I want to drill into this point a bit.  I know that you would prefer not to 
make heroic efforts to deal with cases where a random subset of a hierarchy was 
compiled with one polarity and the rest with the other, but I think there’s 
reasons to keep drilling on it.  (Also, because I don’t think you’ll get away 
with it.)

I’ll note that this reminds me further of a related migration discussion in 
Burlington (DanH was there too) when we were exploring how to crowbar L/D 
primitives into one slot.  Teaching the interpreter to do so in a consistent 
world was easy; the hard part was dealing with calling sequences / overrides 
across separately compiled files that had differentially gotten the memo about 
the new encoding.  We talked about various adapters/fixups needed at the 
junction of a slot arity mismatch.  

While we didn’t solve it then either, I claim we want to solve it anyway, 
because this is how we get to primitives as values.  Just as the ValueTypes 
attribute lists the types known as of compile time to be values, we can 
similarly reify, on a per-class basis, whether the class  is able to treat 
primitives as values.  When class A calls / overrides a method in B with the 
same encoding, everything is great; when A and B differ on the value-ness of 
primitives, an adaptation, similar to the scalarize/bufferize adaptation, is 
needed at the junction.  Over time, fewer classes will be out of date and the 
adapters will eventually be purged from the ecosystem.  

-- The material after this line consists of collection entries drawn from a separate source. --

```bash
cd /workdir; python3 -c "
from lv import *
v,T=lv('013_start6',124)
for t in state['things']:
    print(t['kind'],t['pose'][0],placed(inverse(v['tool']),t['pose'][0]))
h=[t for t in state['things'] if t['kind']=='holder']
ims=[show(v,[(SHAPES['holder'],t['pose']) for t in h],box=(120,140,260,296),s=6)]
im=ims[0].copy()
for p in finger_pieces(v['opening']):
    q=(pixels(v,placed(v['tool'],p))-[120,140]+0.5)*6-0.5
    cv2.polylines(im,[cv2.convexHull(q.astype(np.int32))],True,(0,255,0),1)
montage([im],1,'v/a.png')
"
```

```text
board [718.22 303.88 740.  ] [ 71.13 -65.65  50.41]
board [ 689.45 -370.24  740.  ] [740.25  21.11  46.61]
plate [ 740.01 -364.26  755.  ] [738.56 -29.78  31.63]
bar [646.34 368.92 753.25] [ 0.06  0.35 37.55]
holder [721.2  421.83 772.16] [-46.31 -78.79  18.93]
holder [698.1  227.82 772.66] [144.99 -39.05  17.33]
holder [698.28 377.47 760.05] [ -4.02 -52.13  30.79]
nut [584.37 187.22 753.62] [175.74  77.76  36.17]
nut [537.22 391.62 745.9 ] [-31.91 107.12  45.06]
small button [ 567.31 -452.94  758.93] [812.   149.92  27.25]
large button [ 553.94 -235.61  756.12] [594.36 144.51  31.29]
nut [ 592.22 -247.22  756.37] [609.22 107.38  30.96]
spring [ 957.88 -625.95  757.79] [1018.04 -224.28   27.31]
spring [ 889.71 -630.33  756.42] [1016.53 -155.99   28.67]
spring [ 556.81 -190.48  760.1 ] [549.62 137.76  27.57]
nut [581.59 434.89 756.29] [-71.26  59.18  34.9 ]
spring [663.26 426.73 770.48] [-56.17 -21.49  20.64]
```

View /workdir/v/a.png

> On May 10, 2018, at 11:52 AM, Brian Goetz <brian.go...@oracle.com> wrote:
> 
> I’ll add that this reminds me very much of loader constraints.  When class C 
> calls method D.m(P)R, we first textually match the call with m(P)R in D via 
> descriptor match, and then we additionally make sure that C and D agree on 
> any loader constraints, throwing an error if they do not.  In L-world, 
> whether C and D think V is a value or object class is another kind of 
> constraint.  At linkage time, if these constraints agree, they can use an 
> optimized protocol; if they disagree, rather than failing, the VM can 
> introduce hidden adaptation to iron out the disagreement.  This is a big win 
> over the use of bridges in Q-world, since the adaptors are only generated at 
> runtime when they are strictly needed, and as the ecosystem gets recompiled 
> over time to a more uniform view of V’s value-ness, will steadily go away.  
> We saw shades of this in Albert’s first prototype of heisenboxes, where the 
> JIT compiled multiple versions of each method (if needed) according to 
> different views of value-ness, and then fit them together, lego-style.